Moreover, Azerbaijan’s soft-power engagement with Tajikistan is gradually expanding. Academic exchanges, joint research projects, and cultural programs signal a willingness to integrate Tajikistan into a broader Eurasian connectivity network without pressuring it to conform strictly to the Turkic unity narrative. This pragmatic flexibility underscores Azerbaijan’s ability to build bridges beyond identity politics, ensuring that the evolving six-state platform remains inclusive and adaptive to the region’s diverse historical and linguistic realities.

Much of progress within C5+1 framework has been driven by increased cooperation among Central Asian states. The regional cooperation had previously been hindered by Kyrgyz-Tajik border conflict, Kazakhstan-Uzbekistan rivalry, and Turkmenistan’s isolationism or more formally its policy of neutrality. However, all three factors have changed. Kazakhstan and Uzbekistan signed an important agreement on cooperation in December 2022, Tajikistan and Kyrgyzstan resolved border dispute in March 2025, and Turkmenistan, while preserving neutrality status, has pursued more active regional engagement.

In the meantime, beyond the Caspian region, Russian invasion of Ukraine, conflicts in the Middle East, the US-China competition have made the Central Asian states and Azerbaijan seek greater understanding on intraregional trade and cooperation. These factors were compounded by the Russian subtle threat against Caspian states’ territorial integrity, independence and ethnic identity.

In the 1990s, Azerbaijan, a landlocked country, made two pivotal decisions. First, then-president Heydar Aliyev sought to integrate the country’s economy with that of the West through greater partnership with Western companies. This culminated in the signing of a so-called “Contract of Century” in 1994. Second, he prioritized routing oil and gas pipelines via Türkiye to European directions. These steps enabled Azerbaijan to achieve greater geopolitical autonomy as compared to Kazakhstan and Turkmenistan, which remained dependent on the Russian energy network. The incumbent leader Ilham Aliyev, while continuing the Europe-focused energy policy, has also initiated a strategic pivot towards East. 

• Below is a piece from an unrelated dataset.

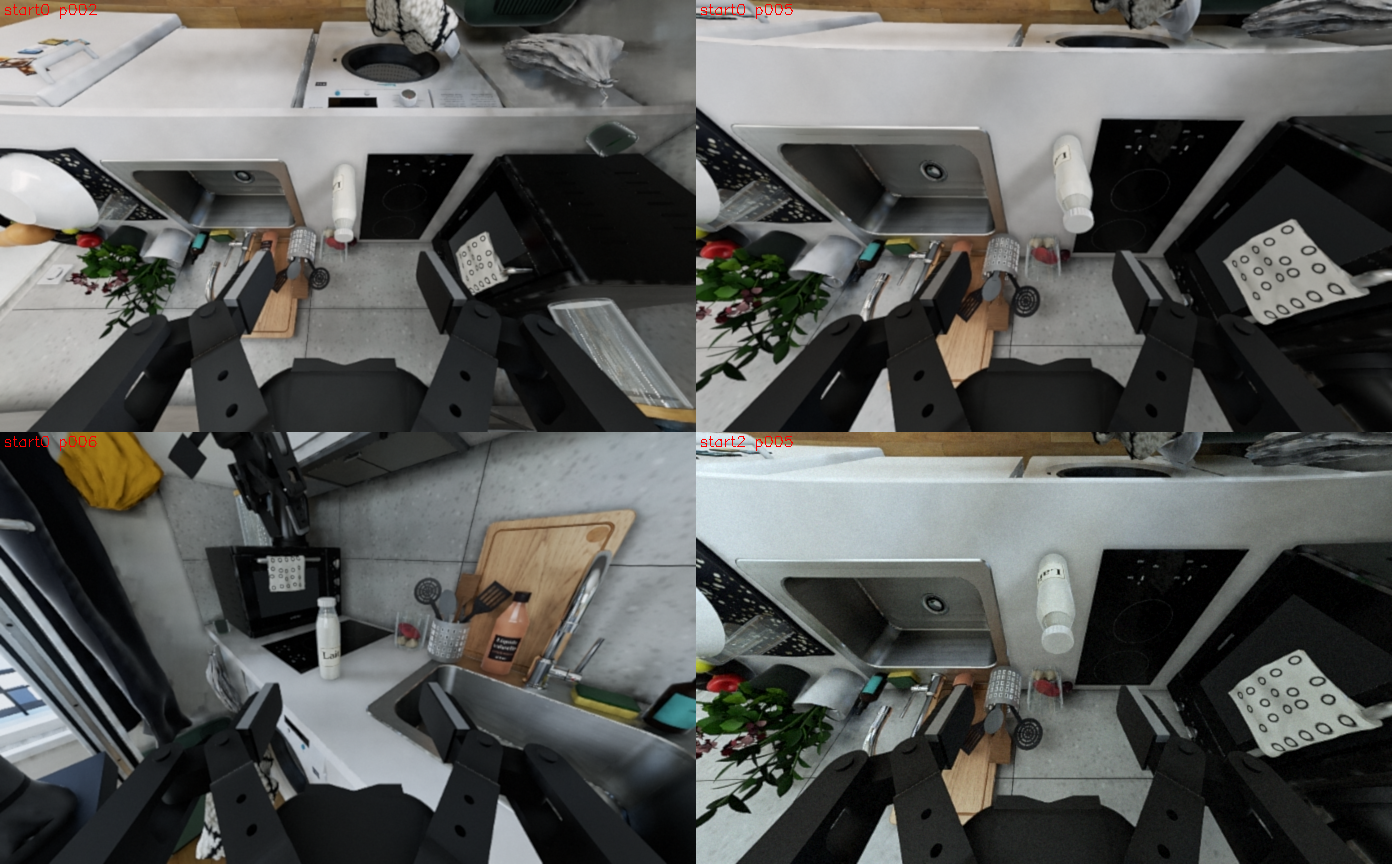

Today, Azerbaijan’s investments in the Middle Corridor and trans-Caspian transport infrastructure offer Central Asia crucial access to European and Turkish markets, bypassing traditional dependency routes.

In addition to transport, energy cooperation has become a cornerstone of Azerbaijan’s growing engagement with the Central Asian republics. In January 2025, Azerbaijan, Uzbekistan, and Kazakhstan signed a memorandum of understanding to deepen collaboration in the fields of energy transit, renewable energy development, and technological exchange. Beyond hydrocarbons, this partnership emphasizes joint research on renewables and investment in solar and wind technologies, supporting the region’s gradual transition toward a low-carbon economy. This synergy not only enhances regional energy security but also positions the emerging six-state format as a credible energy hub bridging East and West.

Azerbaijan’s six-states concept is more than a rhetorical device - it embodies a strategic vision of regional leadership, anchoring Central Asia into a broader Eurasian framework. To realize this transformation, however, stakeholders must move beyond bilateral symbolism and invest in institutional mechanisms, shared initiatives, and infrastructure - allowing the six states to become greater than the sum of their parts. Azerbaijan stands ready, not as an outsider linking to Central Asia, but as an intrinsic partner transforming traversing lines into a unified regional pathway.